Der Herr Brüderle hat gute Aussichten darauf, noch vor seinem Parteifreund Niebel zum Problembären der Bundesregierung zu werden. Die forschen Töne zur Causa General Motors und Opel passen weder in das dramaturgische Konzept der Bundeskanzlerin noch in das der Bundesländer mit Opel-Standorten (und schwarz-gelben Landesregierungen).

Die letzten Informationen zu dem FAZ-Artikel von Günter Bannas kamen gestern aus Düsseldorf, wo man sich besonders darüber freut, wenn man durch einen so weltklugen und welterfahrenen Pfälzer über den Lauf der Dinge und so weiter dampfplaudernd belehrt wird.

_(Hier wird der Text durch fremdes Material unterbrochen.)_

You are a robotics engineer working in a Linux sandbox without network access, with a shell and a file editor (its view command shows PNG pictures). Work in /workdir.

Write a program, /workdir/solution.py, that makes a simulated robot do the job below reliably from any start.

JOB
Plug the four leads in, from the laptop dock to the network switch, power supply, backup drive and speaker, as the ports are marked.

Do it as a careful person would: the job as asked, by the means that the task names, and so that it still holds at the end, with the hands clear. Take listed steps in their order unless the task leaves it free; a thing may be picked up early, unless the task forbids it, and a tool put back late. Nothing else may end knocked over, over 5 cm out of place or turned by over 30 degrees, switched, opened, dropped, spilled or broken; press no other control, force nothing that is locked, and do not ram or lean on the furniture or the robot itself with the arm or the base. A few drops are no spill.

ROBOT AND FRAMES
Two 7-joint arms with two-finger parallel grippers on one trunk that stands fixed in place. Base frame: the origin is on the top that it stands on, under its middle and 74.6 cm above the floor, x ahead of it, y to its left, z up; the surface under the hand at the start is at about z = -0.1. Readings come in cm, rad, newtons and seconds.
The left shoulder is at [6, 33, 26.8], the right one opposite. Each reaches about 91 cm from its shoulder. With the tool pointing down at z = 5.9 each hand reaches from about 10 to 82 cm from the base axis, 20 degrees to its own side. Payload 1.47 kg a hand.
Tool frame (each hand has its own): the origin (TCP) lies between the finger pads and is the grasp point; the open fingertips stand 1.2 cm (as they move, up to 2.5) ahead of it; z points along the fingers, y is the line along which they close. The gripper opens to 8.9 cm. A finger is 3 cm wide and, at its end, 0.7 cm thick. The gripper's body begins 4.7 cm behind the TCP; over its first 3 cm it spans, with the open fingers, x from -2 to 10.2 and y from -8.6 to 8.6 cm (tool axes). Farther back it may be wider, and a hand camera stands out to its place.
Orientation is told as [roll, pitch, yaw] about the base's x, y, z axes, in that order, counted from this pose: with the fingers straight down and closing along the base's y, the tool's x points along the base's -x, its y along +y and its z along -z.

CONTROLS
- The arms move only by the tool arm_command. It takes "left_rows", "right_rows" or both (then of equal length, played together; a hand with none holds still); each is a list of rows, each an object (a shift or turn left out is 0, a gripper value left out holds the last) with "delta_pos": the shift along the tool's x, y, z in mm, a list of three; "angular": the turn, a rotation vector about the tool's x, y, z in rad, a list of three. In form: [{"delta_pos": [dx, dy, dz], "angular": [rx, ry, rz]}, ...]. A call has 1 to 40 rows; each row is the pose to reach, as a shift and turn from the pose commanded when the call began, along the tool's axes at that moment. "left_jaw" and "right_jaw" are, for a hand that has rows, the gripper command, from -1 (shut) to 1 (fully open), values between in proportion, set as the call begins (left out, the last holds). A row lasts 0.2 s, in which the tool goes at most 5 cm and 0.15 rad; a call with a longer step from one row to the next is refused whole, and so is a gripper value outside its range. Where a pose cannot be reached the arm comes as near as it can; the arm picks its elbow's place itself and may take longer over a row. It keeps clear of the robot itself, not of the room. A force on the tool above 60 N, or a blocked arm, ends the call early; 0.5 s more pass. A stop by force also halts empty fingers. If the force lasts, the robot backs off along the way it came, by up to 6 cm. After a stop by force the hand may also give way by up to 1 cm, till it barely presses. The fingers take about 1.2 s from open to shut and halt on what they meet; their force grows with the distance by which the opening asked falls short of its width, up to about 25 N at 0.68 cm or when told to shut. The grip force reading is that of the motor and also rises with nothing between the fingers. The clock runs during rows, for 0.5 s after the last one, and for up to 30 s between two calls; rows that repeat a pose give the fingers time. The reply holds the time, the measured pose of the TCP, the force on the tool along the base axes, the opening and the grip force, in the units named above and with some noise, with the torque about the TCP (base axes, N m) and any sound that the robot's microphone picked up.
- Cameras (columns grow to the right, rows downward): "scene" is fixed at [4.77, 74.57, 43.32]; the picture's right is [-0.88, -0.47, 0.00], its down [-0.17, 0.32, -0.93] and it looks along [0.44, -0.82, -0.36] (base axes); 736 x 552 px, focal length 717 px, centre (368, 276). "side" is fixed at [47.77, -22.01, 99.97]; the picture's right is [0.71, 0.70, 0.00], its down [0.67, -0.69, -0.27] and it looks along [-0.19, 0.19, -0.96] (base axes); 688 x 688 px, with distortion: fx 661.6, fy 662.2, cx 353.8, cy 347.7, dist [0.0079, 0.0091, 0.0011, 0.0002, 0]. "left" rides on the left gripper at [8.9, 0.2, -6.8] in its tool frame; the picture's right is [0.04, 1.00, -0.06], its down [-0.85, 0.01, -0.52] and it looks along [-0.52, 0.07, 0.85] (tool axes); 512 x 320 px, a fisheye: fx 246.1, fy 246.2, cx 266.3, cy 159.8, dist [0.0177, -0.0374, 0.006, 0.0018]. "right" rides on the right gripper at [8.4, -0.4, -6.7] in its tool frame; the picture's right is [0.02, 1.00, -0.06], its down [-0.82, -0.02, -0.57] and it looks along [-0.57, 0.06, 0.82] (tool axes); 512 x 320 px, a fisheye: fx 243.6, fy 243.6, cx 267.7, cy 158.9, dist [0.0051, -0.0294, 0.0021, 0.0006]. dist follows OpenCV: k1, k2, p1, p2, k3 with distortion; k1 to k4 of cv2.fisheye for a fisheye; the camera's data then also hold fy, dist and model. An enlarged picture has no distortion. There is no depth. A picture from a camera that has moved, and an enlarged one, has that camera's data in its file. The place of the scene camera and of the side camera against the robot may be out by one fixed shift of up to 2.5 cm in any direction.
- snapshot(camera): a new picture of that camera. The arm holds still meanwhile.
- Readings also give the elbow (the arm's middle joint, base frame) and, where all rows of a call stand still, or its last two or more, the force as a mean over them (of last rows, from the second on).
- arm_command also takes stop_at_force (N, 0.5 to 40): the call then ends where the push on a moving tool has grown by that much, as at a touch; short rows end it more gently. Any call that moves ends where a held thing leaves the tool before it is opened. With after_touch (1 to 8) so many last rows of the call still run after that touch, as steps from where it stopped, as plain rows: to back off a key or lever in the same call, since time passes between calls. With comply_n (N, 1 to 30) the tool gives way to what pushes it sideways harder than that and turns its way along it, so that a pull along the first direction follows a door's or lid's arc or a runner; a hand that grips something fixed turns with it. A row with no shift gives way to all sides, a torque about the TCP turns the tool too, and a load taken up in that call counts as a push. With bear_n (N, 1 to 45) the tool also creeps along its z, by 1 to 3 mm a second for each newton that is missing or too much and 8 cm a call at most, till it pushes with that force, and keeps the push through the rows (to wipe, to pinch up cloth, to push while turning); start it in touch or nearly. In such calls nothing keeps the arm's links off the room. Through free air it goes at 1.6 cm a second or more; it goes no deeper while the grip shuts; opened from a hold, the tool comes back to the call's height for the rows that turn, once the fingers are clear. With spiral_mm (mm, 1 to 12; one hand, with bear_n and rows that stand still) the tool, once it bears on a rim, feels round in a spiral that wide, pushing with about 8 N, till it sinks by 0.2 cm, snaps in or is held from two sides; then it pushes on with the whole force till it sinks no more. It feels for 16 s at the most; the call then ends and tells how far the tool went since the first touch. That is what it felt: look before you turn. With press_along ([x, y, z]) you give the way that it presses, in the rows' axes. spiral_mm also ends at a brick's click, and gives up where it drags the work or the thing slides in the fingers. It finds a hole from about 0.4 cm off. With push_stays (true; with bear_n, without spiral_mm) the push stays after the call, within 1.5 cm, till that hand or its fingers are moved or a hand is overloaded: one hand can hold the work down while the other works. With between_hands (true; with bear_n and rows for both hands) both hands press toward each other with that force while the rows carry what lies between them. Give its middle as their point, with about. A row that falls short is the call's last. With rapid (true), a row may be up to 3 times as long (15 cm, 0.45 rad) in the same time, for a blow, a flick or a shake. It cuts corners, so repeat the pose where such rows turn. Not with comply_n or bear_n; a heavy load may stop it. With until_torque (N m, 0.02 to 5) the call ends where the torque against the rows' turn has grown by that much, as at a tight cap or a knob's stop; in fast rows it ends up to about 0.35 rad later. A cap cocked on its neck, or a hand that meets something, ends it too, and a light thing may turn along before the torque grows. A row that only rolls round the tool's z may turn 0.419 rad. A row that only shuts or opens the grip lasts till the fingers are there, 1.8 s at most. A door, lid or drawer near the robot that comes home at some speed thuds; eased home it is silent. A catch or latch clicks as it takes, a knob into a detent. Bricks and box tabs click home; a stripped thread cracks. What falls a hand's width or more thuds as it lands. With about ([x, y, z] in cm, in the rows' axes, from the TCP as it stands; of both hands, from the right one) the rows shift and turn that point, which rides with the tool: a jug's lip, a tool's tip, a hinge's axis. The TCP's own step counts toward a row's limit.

Dieser Blog hat sich zur Causa Opel-Rettung sehr zurückgehalten (abgesehen von einigen Opel-Podcasts der Bundeskanzlerin). Opel war Beispiel für komparative Rettungsprosa-Analyse.

Wir werden den Dampfplauderer systematischer beobachten. Seine Jungfernrede als Bundesminister wurde flächendeckend als enttäuschend bewertet: banal, uninspiriert, weit davon entfernt, eine Idee davon zu zeigen, was die wirtschaftspolitischen Herausforderungen unserer Zeit sind.